To prevent or quiet snoring, try these tips:
- If you're overweight, lose weight. People who are overweight may have extra tissues in the throat that contribute to snoring. Losing weight can help reduce snoring.
- Sleep on your side. Lying on your back allows your tongue to fall backward into your throat, narrowing your airway and partially obstructing airflow. Try sleeping on your side. If you find that you always end up on your back in the middle of the night, try sewing a tennis ball in the back of your pajama top.
- Raise the head of your bed. Raising the head of your bed by about four inches may help.
- Nasal strips. Adhesive strips applied to your nose help many people increase the area of their nasal passage, enhancing their breathing. These strips aren't effective for people with sleep apnea, however.
- Treat nasal congestion or obstruction. Having allergies or a deviated septum can limit airflow through your nose. This forces you to breathe through your mouth, increasing the likelihood of snoring.
Don't use an oral or spray decongestant for more than three days in a row for acute congestion unless directed to do so by your doctor. Long-term use of these medications can have a rebound effect and make your congestion worse. Ask your doctor about a prescription steroid spray if you have chronic congestion.
To correct a structural defect in your airway, such as a deviated septum, you may need surgery.
- Limit or avoid alcohol and sedatives. Avoid drinking alcoholic beverages at least two hours before bedtime, and let your doctor know about your snoring before taking sedatives.
Sedatives and alcohol depress your central nervous system, causing excessive relaxation of muscles, including the tissues in your throat.
Because snoring is such a common problem, there are numerous products available, such as nasal sprays or homeopathic therapies. However, most of the products haven't been proved effective in clinical trials. For example, MSM (methylsulfonylmethane) is marketed in a nose drop formula to treat snoring, but there's no evidence it has any effect on snoring.
Therapies that might help ease your snoring include:
- Didgeridoo.
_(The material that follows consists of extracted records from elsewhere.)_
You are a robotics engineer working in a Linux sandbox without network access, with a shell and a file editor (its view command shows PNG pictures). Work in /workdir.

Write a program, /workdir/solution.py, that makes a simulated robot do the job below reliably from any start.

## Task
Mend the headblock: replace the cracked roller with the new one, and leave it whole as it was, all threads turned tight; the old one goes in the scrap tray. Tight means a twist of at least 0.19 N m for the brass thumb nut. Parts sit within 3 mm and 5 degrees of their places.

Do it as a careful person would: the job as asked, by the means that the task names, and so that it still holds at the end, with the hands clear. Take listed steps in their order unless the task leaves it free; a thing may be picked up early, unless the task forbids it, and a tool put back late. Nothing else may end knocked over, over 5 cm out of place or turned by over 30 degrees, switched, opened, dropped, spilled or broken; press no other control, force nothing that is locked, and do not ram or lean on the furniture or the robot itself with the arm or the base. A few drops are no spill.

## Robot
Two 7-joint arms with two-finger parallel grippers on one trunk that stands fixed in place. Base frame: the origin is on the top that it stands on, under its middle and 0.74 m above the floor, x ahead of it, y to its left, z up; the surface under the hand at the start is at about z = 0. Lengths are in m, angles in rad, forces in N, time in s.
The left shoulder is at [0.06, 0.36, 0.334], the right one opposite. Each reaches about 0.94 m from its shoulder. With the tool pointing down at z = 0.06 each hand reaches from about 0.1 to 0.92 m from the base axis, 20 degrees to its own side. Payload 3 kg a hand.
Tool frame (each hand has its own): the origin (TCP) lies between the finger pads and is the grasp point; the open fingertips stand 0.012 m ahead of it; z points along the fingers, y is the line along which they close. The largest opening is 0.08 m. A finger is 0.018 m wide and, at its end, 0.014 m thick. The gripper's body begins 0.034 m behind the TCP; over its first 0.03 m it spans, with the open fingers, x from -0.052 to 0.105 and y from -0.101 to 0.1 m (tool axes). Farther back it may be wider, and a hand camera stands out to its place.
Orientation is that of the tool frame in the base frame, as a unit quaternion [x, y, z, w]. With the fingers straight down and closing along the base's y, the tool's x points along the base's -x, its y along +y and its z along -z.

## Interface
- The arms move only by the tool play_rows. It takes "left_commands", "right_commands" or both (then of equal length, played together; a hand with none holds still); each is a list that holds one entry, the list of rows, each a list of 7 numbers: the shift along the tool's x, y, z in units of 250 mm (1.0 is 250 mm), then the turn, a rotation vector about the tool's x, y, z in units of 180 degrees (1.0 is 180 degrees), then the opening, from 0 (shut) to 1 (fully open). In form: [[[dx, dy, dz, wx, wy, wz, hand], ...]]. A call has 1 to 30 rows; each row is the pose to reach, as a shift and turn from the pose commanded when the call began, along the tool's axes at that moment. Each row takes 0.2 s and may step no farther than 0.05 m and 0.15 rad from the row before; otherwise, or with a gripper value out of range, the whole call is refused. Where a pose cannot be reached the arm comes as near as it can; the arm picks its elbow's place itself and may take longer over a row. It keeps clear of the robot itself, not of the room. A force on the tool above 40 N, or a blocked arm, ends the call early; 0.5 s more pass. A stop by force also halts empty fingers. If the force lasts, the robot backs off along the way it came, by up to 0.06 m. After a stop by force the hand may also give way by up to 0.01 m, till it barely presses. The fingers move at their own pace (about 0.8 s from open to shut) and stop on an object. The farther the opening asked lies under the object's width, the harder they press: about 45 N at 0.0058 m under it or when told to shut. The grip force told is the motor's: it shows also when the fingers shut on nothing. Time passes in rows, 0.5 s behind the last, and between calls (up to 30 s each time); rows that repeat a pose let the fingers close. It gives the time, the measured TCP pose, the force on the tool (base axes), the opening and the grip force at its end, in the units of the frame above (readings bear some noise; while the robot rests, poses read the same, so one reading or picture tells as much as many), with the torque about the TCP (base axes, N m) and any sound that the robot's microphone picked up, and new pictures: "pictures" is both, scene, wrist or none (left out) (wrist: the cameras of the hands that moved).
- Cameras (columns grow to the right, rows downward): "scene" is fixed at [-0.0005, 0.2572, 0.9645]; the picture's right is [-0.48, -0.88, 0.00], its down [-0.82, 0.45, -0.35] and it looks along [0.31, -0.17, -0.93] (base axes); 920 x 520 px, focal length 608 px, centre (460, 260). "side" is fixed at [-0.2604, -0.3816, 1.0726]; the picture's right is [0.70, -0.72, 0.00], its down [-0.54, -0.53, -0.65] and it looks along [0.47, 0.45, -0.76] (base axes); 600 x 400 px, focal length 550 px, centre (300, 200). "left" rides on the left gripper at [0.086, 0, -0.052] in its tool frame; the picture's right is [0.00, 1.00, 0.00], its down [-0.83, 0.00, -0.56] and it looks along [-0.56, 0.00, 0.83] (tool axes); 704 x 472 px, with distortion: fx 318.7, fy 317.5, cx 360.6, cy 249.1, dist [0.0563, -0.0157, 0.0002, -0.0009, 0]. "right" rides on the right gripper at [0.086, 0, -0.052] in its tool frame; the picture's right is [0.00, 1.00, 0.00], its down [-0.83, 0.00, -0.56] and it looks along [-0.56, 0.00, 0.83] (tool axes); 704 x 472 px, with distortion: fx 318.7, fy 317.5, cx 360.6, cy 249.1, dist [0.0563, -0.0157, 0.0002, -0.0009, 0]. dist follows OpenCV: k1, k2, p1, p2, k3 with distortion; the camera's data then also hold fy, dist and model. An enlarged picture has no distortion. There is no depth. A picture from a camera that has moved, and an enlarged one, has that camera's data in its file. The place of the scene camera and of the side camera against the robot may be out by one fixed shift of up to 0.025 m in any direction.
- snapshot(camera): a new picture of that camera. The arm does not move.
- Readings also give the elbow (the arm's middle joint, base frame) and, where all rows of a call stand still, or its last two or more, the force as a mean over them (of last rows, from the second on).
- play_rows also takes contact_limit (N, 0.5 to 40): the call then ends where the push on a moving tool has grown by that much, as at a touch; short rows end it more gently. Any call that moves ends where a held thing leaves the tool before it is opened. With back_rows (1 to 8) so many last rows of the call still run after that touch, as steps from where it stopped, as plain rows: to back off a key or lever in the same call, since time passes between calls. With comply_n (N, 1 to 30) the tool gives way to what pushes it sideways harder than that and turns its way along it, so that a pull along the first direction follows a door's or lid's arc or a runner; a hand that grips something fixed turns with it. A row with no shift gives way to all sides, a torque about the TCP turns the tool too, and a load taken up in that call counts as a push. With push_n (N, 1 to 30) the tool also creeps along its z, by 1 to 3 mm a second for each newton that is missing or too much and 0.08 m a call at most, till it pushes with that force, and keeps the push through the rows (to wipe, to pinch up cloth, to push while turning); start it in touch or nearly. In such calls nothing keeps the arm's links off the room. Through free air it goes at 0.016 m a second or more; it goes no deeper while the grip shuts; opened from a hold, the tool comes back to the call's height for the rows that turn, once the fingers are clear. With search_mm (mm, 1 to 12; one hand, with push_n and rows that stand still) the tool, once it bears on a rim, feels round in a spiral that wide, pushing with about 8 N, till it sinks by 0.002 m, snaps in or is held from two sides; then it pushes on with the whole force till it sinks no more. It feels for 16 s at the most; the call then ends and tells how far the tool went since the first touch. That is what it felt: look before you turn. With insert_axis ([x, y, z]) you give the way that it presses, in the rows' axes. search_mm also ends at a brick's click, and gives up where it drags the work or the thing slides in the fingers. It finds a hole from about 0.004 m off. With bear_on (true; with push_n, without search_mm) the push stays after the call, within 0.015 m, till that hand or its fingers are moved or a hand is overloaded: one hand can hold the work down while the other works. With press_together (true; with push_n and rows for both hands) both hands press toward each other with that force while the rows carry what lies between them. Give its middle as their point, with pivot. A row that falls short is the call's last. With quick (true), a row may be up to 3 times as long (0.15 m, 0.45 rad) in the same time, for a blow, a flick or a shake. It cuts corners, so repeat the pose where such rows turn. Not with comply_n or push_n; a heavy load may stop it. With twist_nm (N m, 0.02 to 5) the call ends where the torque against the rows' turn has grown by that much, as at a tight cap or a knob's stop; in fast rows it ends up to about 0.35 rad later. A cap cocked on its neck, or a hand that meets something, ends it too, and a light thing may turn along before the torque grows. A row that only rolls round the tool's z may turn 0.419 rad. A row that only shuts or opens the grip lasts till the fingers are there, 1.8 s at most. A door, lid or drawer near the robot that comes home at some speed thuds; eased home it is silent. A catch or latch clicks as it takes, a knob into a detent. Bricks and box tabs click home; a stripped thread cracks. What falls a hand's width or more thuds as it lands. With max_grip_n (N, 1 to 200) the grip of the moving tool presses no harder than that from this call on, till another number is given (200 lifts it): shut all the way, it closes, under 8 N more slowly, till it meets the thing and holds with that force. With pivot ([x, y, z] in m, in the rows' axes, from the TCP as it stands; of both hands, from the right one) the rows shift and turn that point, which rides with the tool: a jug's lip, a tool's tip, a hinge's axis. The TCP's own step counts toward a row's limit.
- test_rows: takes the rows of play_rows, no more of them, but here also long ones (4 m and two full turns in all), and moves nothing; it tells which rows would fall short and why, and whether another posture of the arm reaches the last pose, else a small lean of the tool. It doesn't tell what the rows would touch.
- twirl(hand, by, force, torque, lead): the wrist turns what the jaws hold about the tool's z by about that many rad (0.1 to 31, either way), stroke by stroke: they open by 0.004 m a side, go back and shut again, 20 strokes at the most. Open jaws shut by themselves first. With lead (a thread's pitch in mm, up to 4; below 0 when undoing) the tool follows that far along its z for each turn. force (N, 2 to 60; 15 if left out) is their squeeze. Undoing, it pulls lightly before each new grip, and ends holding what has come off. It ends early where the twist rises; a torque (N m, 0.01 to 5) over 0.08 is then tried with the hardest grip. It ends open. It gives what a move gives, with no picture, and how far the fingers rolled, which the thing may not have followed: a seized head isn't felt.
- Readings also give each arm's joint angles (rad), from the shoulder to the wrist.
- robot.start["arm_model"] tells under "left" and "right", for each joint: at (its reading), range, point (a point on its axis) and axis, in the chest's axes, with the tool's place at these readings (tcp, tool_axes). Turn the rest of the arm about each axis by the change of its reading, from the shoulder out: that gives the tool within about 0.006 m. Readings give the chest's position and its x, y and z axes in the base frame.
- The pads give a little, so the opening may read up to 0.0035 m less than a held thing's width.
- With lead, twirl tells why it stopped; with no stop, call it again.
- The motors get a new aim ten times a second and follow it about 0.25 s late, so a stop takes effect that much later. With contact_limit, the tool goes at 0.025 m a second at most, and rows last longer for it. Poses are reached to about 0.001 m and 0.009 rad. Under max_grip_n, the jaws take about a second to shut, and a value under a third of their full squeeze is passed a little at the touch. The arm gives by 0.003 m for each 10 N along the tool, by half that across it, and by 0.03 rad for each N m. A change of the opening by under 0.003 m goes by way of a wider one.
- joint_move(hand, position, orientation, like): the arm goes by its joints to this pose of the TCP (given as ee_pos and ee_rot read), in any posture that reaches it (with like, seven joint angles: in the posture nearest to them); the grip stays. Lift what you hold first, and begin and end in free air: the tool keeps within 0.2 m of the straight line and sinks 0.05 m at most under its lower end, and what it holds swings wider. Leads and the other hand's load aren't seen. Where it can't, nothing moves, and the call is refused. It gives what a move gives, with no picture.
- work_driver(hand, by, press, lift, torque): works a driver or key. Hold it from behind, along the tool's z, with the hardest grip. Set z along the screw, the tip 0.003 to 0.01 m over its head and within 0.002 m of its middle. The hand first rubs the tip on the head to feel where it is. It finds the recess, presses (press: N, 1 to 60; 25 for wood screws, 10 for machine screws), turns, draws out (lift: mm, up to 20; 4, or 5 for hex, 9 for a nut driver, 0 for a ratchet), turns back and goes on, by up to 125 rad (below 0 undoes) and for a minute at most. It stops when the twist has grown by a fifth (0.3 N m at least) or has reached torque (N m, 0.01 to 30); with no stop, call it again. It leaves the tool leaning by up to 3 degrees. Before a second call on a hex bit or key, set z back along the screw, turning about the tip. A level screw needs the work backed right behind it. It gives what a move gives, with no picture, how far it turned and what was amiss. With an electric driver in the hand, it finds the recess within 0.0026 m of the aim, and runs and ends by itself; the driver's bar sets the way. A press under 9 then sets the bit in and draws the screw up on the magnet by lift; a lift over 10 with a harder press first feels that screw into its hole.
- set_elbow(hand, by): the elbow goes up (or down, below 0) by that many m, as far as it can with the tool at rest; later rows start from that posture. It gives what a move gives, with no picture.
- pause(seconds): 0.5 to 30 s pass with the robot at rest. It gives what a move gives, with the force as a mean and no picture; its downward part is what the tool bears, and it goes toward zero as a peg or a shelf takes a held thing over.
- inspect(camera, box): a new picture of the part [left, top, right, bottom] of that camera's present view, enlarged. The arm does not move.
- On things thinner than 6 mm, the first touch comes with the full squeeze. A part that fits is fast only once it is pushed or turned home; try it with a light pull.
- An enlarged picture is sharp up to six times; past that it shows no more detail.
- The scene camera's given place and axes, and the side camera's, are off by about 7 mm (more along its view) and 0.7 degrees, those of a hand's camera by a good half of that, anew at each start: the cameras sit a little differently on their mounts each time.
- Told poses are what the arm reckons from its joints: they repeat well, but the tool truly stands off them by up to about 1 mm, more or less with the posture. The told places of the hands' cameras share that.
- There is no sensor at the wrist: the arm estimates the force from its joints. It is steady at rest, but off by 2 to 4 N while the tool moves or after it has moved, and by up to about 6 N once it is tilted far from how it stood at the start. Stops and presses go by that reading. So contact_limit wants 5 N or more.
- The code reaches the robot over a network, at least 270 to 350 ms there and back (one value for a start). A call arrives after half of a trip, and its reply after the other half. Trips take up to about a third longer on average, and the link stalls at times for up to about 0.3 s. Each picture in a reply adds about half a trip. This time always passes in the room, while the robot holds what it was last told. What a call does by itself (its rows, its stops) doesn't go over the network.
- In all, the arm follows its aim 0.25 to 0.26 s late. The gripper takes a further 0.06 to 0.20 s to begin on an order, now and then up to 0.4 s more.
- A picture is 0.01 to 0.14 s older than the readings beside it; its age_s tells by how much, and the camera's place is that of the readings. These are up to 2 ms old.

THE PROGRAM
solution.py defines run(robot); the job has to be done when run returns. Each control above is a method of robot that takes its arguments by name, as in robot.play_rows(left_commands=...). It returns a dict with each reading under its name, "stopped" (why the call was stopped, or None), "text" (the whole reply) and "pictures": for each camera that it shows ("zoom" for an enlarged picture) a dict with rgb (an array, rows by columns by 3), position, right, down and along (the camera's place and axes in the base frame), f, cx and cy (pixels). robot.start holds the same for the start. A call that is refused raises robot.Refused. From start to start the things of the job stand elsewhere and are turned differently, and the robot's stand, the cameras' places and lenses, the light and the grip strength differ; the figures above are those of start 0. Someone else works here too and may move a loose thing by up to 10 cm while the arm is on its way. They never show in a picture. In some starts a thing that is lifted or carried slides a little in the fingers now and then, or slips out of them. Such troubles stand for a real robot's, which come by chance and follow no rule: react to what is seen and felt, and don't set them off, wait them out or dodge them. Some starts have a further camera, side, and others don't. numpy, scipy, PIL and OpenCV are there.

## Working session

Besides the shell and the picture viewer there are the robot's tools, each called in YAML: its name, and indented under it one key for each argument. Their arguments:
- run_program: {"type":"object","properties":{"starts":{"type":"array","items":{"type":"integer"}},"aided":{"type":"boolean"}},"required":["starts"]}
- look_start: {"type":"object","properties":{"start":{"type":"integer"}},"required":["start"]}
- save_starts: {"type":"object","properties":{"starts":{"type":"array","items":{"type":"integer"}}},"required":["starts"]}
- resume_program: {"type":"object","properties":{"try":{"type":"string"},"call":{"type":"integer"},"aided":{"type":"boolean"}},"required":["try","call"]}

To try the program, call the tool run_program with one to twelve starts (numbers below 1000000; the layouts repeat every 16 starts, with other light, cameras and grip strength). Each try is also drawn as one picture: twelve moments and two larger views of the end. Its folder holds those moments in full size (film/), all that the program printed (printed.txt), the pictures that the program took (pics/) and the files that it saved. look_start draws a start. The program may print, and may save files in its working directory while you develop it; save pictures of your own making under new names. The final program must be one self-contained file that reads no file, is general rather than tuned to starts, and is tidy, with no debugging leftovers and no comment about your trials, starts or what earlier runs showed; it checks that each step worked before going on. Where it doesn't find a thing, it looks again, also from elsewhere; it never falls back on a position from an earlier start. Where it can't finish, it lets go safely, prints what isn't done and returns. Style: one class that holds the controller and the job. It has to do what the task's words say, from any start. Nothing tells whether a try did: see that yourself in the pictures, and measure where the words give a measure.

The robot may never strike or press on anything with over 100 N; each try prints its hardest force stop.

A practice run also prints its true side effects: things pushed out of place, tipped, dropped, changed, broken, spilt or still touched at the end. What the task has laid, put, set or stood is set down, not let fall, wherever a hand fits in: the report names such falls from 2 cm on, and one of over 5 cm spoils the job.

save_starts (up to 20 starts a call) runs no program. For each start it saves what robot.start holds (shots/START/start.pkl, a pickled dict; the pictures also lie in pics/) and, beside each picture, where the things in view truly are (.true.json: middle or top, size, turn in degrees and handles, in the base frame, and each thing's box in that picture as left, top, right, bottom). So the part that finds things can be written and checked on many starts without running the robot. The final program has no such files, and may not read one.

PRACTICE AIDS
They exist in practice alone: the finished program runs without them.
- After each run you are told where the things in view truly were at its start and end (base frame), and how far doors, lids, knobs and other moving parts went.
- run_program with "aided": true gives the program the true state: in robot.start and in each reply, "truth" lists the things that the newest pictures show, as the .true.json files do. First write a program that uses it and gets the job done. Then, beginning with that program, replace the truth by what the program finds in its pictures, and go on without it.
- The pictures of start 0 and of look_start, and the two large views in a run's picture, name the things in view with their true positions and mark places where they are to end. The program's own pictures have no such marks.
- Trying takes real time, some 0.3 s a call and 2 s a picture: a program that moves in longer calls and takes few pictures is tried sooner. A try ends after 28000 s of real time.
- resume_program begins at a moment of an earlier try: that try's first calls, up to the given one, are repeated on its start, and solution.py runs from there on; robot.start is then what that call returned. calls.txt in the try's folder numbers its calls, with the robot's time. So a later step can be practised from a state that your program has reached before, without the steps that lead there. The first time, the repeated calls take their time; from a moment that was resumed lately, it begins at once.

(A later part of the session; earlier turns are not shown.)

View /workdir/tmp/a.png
Playing the didgeridoo, a musical instrument that produces a droning sound, may help train muscles of the upper airway and lessen daytime sleepiness. Researchers have evaluated the use of the instrument by those with sleep apnea who complained about snoring.
Research has shown that those who played the instrument for about 25 minutes a day most days of the week experienced less daytime sleepiness — a complication of sleep apnea and snoring. However, this research is preliminary and needs more study. Also, the same benefits haven't been found in studies of wind or brass instrument players.
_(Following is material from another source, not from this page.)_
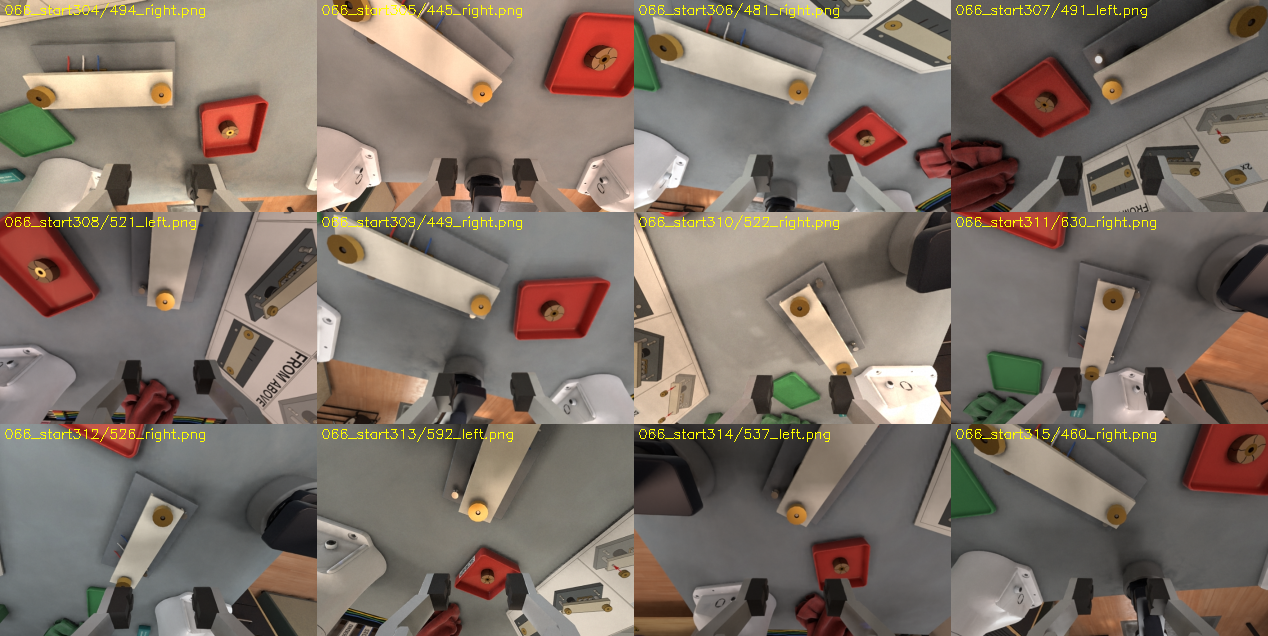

- Singing. Singing may help improve muscle control of the soft palate and upper throat. One preliminary study found some decrease in snoring in participants who sang prescribed singing exercises for 20 minutes a day for three months. These participants all began snoring as adults, had no nasal problems and were not overweight. More study of this technique is needed.
If your partner is the one who's snoring, you may sometimes feel frustrated as well as fatigued. Suggest some of the home remedies mentioned, and if those don't help quiet your partner's nocturnal noisemaking, have your partner make a doctor's appointment.